Und im Internet bin ich auf einen Artikel gestoßen das man Mahngebühren
erst ab der 2. Mahnung zahlen muss kann mir da jemand weiterhelfen?

Korrekt, wenn die erste Mahnung den Verzug begründet. Tut sie hier aber nicht.

Die Versicherung und der Betrag fürs Fitnessstudio sind Dauerzahlungsverpflichtungen. Die Fälligkeit des Beitrags ist durch Vertrag eindeutig kalendarisch bestimmt. Daher kommst du durch eine Rücklastschrift automatisch in Verzug ohne dass es einer Mahnung bedarf.
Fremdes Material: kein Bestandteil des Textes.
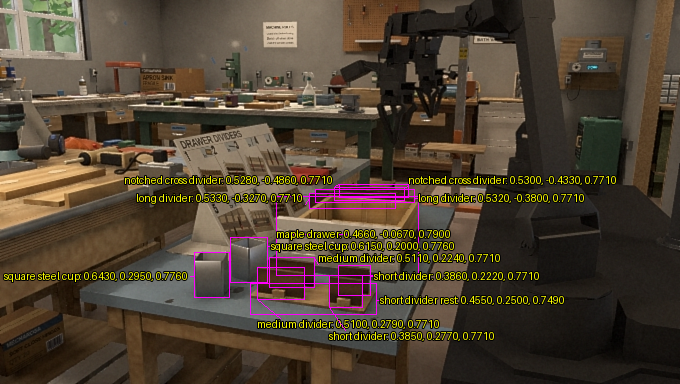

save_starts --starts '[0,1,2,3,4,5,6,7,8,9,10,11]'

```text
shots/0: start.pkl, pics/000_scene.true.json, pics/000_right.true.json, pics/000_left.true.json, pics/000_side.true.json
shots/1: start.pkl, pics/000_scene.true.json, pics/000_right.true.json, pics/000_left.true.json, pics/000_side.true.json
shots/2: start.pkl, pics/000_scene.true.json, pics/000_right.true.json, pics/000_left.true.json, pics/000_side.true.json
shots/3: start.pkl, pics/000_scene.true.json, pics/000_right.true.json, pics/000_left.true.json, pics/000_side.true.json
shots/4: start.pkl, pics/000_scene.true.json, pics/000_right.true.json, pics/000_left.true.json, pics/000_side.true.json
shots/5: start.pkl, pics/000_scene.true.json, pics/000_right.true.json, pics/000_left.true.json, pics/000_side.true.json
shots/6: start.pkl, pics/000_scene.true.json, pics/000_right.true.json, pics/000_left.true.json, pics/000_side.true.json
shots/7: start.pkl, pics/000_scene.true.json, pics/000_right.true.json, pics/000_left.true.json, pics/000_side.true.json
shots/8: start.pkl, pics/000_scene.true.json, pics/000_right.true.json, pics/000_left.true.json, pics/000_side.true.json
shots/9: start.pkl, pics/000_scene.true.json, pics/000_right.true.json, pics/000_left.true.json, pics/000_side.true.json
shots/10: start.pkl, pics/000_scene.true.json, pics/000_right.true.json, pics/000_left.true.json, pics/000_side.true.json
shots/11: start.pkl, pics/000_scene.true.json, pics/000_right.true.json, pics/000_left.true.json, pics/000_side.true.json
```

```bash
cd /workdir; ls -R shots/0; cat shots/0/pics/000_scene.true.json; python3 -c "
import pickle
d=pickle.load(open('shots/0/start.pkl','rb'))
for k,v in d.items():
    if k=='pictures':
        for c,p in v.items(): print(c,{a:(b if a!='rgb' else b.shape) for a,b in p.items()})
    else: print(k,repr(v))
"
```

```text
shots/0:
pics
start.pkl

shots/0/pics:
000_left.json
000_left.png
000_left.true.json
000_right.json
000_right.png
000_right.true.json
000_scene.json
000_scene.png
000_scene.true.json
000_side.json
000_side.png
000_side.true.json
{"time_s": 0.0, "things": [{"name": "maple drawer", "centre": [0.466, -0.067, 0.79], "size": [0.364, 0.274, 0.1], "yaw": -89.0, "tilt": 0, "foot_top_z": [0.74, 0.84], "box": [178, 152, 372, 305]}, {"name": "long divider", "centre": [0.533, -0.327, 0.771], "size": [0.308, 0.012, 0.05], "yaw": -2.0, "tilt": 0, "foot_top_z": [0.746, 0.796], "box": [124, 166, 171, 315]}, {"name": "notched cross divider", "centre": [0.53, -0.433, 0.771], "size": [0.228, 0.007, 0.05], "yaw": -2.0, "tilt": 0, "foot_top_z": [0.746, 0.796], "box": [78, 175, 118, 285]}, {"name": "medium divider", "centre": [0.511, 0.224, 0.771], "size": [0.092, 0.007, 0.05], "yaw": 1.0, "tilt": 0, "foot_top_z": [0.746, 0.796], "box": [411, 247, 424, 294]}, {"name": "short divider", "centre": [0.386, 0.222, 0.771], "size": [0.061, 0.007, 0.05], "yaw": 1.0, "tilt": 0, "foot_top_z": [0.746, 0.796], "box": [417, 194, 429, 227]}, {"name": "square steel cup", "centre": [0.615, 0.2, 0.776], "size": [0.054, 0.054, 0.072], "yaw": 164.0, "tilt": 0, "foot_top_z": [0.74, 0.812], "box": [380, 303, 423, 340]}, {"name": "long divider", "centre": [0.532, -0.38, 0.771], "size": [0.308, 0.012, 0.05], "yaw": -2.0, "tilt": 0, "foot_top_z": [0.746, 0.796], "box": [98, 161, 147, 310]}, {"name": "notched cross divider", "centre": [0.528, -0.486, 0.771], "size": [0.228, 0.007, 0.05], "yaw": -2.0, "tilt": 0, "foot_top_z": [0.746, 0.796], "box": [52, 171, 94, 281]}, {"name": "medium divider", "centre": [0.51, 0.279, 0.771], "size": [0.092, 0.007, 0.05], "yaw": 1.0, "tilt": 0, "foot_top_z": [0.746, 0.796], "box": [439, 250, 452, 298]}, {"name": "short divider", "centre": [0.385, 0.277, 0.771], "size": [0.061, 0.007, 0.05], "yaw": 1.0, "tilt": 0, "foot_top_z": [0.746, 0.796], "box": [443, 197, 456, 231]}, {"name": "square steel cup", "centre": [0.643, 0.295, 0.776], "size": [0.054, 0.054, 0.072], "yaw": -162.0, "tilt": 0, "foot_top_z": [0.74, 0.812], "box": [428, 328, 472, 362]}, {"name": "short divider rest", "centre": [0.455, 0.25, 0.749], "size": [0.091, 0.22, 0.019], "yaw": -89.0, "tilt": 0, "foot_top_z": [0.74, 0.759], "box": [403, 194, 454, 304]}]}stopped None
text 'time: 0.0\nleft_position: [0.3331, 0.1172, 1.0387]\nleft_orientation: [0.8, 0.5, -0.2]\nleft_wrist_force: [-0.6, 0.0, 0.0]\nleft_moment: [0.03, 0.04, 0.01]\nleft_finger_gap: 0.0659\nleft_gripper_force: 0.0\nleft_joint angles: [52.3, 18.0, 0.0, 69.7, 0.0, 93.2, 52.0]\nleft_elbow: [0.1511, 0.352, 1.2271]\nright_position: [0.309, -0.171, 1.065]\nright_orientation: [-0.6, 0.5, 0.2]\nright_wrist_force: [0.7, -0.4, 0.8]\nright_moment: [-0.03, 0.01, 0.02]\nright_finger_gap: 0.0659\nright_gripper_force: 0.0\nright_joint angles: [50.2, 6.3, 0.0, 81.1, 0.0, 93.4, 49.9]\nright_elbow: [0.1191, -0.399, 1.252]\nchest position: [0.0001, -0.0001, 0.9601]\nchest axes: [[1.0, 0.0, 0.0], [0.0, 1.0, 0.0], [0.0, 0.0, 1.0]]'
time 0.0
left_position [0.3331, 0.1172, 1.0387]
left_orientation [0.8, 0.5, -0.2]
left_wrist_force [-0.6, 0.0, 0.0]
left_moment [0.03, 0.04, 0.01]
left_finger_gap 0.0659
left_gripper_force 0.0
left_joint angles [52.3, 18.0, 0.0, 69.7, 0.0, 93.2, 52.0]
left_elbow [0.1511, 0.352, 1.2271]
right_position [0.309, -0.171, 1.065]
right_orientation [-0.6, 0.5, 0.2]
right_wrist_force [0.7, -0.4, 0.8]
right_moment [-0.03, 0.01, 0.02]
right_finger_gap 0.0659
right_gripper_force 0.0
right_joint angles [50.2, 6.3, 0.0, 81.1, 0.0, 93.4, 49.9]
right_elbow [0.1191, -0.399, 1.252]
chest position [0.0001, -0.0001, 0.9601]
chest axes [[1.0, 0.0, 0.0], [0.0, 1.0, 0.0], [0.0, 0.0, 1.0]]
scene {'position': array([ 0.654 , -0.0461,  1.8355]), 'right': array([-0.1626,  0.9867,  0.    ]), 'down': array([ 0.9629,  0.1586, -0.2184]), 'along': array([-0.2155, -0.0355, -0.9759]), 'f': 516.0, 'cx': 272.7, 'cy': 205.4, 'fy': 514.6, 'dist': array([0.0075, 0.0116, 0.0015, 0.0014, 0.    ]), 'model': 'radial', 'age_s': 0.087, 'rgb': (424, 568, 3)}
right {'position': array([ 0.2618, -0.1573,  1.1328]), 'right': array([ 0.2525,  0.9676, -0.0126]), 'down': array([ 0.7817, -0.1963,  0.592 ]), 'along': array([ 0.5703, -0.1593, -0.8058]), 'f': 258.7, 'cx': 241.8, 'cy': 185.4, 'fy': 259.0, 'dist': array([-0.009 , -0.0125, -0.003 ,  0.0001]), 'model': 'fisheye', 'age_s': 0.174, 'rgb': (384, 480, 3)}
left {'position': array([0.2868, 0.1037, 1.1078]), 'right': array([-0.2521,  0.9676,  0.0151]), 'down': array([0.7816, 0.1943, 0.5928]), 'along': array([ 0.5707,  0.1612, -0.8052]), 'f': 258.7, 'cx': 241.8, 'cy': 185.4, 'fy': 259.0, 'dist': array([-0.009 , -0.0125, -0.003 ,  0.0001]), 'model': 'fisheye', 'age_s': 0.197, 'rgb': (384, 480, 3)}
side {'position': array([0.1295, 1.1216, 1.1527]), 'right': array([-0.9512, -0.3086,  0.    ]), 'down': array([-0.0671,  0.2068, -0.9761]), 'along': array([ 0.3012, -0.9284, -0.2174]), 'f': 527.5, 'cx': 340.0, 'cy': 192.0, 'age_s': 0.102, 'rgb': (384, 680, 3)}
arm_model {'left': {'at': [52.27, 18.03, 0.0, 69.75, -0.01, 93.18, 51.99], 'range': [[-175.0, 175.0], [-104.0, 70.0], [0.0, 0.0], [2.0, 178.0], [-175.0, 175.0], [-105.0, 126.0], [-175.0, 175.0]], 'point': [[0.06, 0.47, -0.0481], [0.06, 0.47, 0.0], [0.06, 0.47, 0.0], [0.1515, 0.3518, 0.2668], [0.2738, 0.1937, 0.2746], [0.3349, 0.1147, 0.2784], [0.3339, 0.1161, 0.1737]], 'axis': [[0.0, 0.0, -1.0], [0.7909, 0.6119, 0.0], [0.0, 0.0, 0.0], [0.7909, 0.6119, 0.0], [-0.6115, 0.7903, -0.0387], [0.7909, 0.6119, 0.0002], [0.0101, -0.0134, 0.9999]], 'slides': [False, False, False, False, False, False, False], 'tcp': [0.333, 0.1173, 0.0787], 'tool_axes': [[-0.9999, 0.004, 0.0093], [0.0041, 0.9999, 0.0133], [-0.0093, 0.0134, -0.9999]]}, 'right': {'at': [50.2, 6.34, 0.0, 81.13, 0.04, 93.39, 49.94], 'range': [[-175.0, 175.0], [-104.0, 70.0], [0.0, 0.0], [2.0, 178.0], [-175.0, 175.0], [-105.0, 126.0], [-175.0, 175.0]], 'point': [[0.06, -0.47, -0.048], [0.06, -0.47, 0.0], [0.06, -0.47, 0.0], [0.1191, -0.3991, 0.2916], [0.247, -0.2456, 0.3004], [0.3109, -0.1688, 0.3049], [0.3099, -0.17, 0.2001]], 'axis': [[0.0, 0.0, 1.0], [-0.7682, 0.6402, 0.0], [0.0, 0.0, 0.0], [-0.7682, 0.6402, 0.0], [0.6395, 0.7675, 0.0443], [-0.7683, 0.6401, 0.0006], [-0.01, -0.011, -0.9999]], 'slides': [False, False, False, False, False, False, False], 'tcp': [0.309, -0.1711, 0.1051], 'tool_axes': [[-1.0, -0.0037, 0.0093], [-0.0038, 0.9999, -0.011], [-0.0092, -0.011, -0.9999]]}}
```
Demnach schuldest du den Verzugsschaden dem Grunde nach.

Nun zur Höhe:

  • Bei einer Mahnung dürfen Papier, Porto und Tinte/Toner in Rechnung gestellt werden. Alternativ möglich ist eine angemessene Pauschale
  • Diese Pauschale hängt ein wenig von den Gerichten ab, welche diese als angemessen ansehen. Mehr als 2,50 € pro Brief sind aber kaum durchsetzbar.
  • Für elektronische Mahnungen sind mehr als 0,01 € nicht angemessen.
  • Sicher, dass es sich ausschließlich um Mahngebühren handelt? Rücklastschriftkosten sind auch Verzugsschaden. Den hast du ebenfalls zu ersetzen. Hier wären maximal 5-6,- € statthaft.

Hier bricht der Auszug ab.